Partir sans prévoir de retour. Un aller simple pour une nouvelle vie.
Et derrière moi, je laisse tous ces êtres chers à moi. Ils sont d’autant plus chers que la possibilité de ne pas les revoir avant « je ne sais » combien de temps est de plus en plus palpable.

J’ai le cœur déchiré! C’est une étape très particulière. La fin d’une vie et le début d’une autre. Les doutes se mêlent à l’impatience et la soif de liberté se bat avec le désir de construire une vie stable et équilibrée.

Guéret, vue du haut

Guéret, vue du haut

Le choix est fait. Depuis longtemps. Mais quand même… Ce serait tellement beau et rassurant de tomber dans les bras d’une connue pour construire ensemble, se reproduire, avoir une petite vie peinarde là où mes racines sont les mieux ancrées.

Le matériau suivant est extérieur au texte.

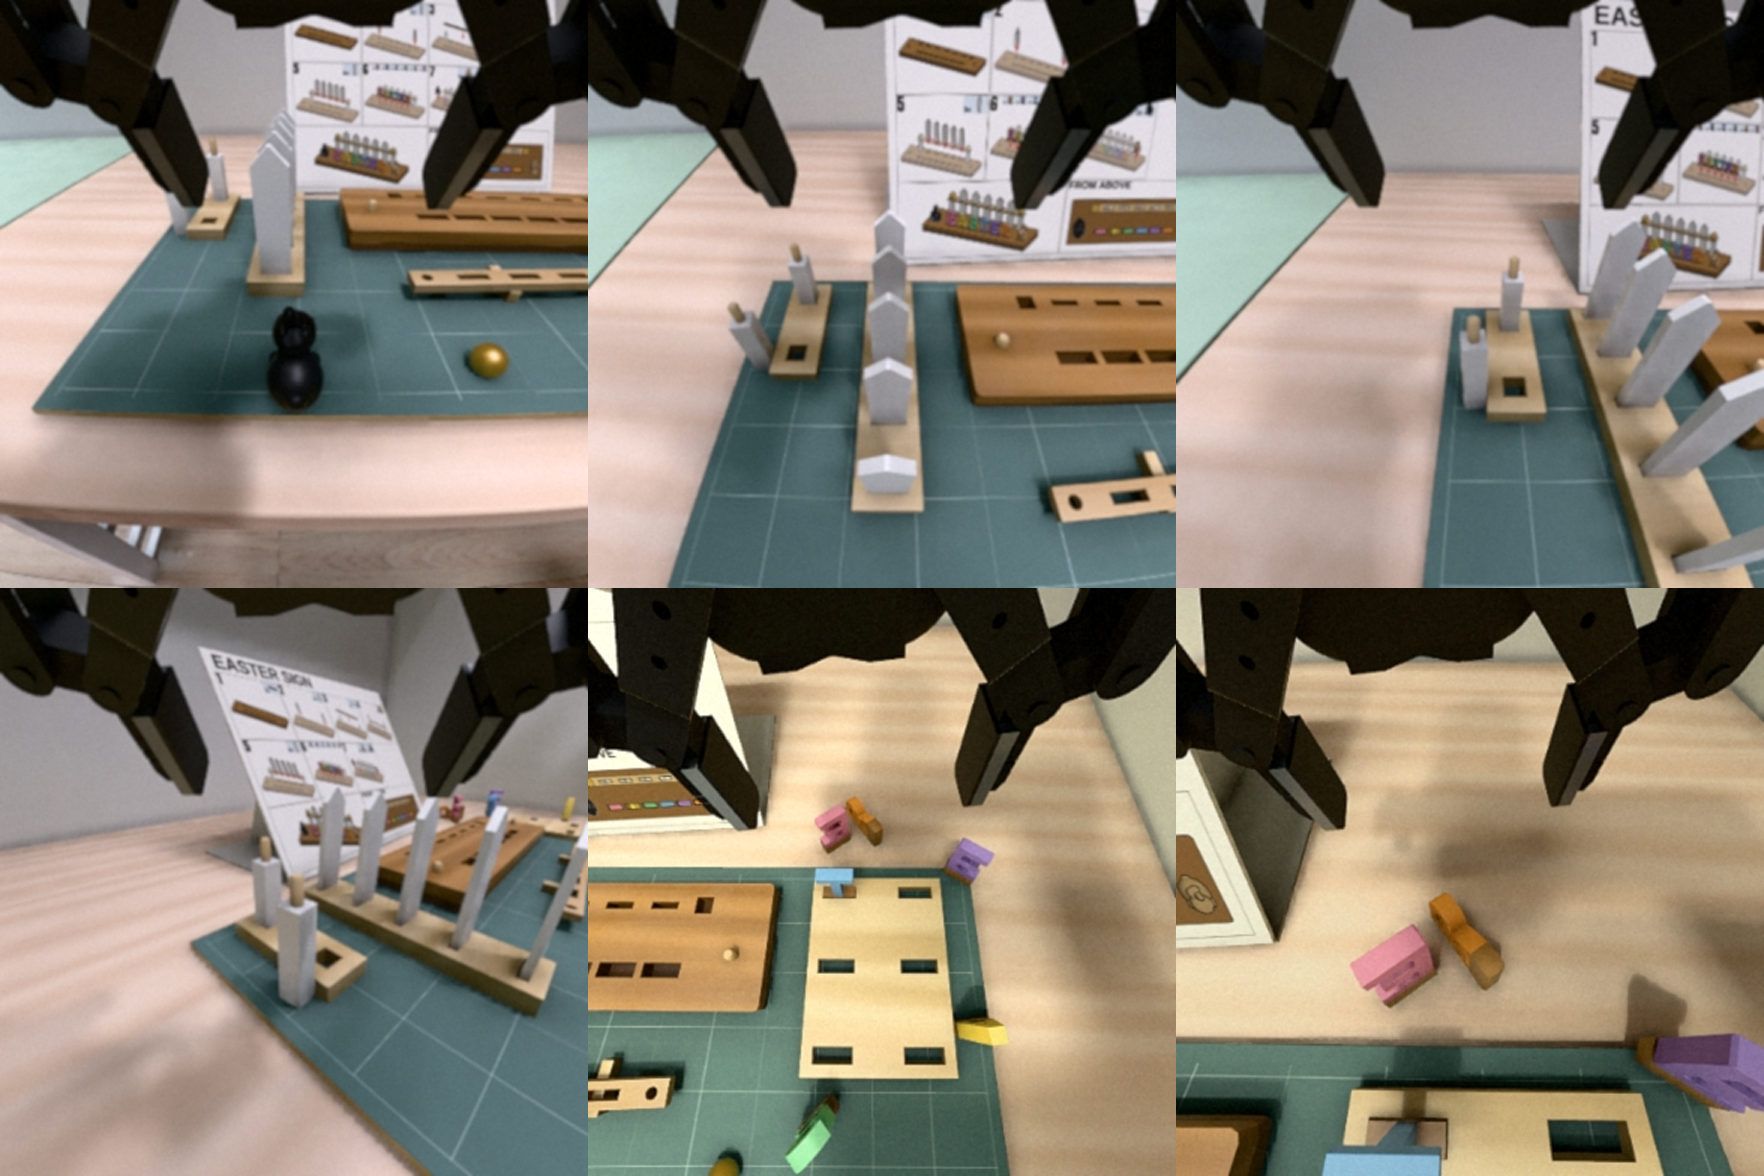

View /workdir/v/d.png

Je reçois tellement d’amour que j’en suis abruti. Ma tête se vide et j’ai l’impression de ne pas être là. Les quelques vices que je me suis permis de retrouver ces derniers jours de façon démesurée n’arrangent rien.

Ici les copains je vous le dis, je vous aime.
J’ai envie de pleurer.

Pourtant je sais que là où je vais m’attend une expérience riche et belle.

« Si tu vas au Mexique, ne rentre pas dans un chiotte avec un trav' »
« C’est pas parce que tout s’est bien passé la première fois que tu n’auras pas de couille cette fois-ci »
« T’as tout compris. Tu finiras peut-être clochard à 40 ans mais tu as tout compris! »

Merci pour vos précieux conseils.

 

Avant de monter dans le premier avion, il se pose le problème du « vous n’avez pas de billet retour, il faut en présenter un pour ne pas être refusé dans ce pays ». Quelques coups de fil, les derniers câlins puis je monte dans le premier avion.

Petit drône au dessus de Lyon

Petit drône au dessus de Lyon

Vue de là-haut

Vue de là-haut

Francfort, Allemagne. Wifi gratuit!
10h de vol pour arriver à Sainte-Domingue. Agréable compagnie avec Lisa, cuisinière norvégienne, qui partage musique et bonbons ainsi que l’envie de fumer une cigarette.

 

De l’autre côté

Après la République Dominicaine, on part pour le Panama. Dans l’aéroport, vente de chapeau blanc panaméen. Le temps est gris, j’imaginai que je trouverai un décor paradisiaque de soleil et d’eau turquoise.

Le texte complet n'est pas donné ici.